Richard III is often described as the
last
English king to die in battle, but in point of fact he is the
only
English king to die in battle after the Norman Conquest, so the circumstances surrounding his burial were bound to be unique in some respects. It is also a well-known fact that bodies on battlefields were routinely stripped – not by their conquerors in person, but by looters (see below). It is highly improbable that Henry ‘Tudor''s men would have stopped to strip Richard's body in mid-battle. It is far more likely that the stripping was carried out by local people routinely picking over the field in the wake of the victorious army. The king's body, which was probably more richly attired than most, would have been particularly susceptible to the attentions of such looters as soon as the tide of battle moved on in pursuit of his retreating army. In this context it is interesting to note that the crown from Richard's helmet (which was made of gold or gilded metal, perhaps set with jewels or paste) was reportedly found in a thorn bush after the battle. Had it perhaps been pushed there by a looter, intending to conceal it for later retrieval when things had quietened down? The fact that in the aftermath of the battle Richard's corpse was naked is probably not to be attributed to the innate nastiness of Henry ‘Tudor' and his men, but was rather the normal and inevitable concomitant of battlefield death. Thus we know, for example, that when the first Earl of Shrewsbury was killed at the battle of Castillon, his corpse could subsequently only be identified by his missing left molar. Clearly, like Richard's, his body after the battle was heavily disfigured by blood and mire, and had been stripped of every particle of armour and clothing that might have been recognisable.
17
Further apposite examples of this common battlefield phenomenon will be cited presently.

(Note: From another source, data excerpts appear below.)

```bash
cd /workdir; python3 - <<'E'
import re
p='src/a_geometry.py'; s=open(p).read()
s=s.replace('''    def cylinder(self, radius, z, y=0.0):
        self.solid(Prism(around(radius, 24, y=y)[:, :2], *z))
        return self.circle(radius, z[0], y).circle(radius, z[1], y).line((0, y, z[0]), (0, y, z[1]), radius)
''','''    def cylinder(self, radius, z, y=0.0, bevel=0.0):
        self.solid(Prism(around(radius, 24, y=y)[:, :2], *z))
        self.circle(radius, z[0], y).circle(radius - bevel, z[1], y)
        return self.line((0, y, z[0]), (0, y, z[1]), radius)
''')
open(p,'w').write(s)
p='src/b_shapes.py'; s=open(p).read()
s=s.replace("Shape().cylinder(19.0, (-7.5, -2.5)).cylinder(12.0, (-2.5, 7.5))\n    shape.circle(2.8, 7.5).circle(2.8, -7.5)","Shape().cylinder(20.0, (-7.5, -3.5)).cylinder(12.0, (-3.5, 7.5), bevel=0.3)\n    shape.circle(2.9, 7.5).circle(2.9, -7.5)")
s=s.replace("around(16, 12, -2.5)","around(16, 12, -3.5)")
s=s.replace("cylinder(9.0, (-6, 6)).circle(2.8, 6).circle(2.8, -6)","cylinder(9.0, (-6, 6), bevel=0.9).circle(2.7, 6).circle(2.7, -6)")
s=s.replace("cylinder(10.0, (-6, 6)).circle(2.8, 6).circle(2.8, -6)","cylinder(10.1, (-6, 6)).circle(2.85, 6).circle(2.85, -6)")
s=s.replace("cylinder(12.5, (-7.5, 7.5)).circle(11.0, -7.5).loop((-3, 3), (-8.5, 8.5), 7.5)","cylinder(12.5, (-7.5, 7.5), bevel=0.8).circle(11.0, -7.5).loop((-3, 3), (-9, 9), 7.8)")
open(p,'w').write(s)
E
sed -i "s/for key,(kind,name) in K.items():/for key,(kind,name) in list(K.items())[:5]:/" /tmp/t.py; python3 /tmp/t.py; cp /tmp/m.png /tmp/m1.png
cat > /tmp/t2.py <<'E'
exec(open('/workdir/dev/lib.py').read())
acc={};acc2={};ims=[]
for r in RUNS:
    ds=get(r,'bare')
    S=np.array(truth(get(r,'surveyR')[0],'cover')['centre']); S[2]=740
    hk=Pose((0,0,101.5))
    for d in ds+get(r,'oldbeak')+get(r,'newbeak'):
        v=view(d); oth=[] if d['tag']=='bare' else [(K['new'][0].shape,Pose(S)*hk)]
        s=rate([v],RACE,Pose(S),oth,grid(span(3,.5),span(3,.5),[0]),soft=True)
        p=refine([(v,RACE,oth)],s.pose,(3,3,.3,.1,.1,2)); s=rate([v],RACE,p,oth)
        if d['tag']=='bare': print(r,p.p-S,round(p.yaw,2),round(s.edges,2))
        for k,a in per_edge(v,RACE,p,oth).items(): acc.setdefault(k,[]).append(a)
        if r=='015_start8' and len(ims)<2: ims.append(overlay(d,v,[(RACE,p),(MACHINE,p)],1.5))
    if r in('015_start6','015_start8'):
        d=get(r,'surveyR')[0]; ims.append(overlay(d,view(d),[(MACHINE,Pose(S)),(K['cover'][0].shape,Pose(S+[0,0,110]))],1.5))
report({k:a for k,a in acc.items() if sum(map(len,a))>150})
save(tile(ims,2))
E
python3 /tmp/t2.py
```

Meanwhile, Vergil tells us that the battle itself lasted for two hours, in the course of which time the tide of the fighting will have swept on to areas far distant from the spot where Richard's battered remains were lying, thus allowing ample opportunity for looters to make off with the king's ruined but rich attire. Later, Henry ‘Tudor' – now acclaimed as Henry VII – will have had to send a search party in quest of Richard III's corpse, which was eventually ‘discovered among the dead'.
18
When it was found the corpse had almost certainly already been stripped. It is at
this point
that the body was subjected to post mortem injuries and obscenity, as reported by the Crowland chronicler. Naked, undefended, and in the hands of a group of fighting men who may well have been foreigners, vulgar jokes were probably made and wounds were inflicted on the face, chest and buttocks, before the body was carelessly hauled off to the new king.
19
This was probably when a rope was tied around the corpse's neck. Had Henry VII been present, he would surely have prevented the infliction of post mortem facial injuries, since he needed Richard's face to be recognisable.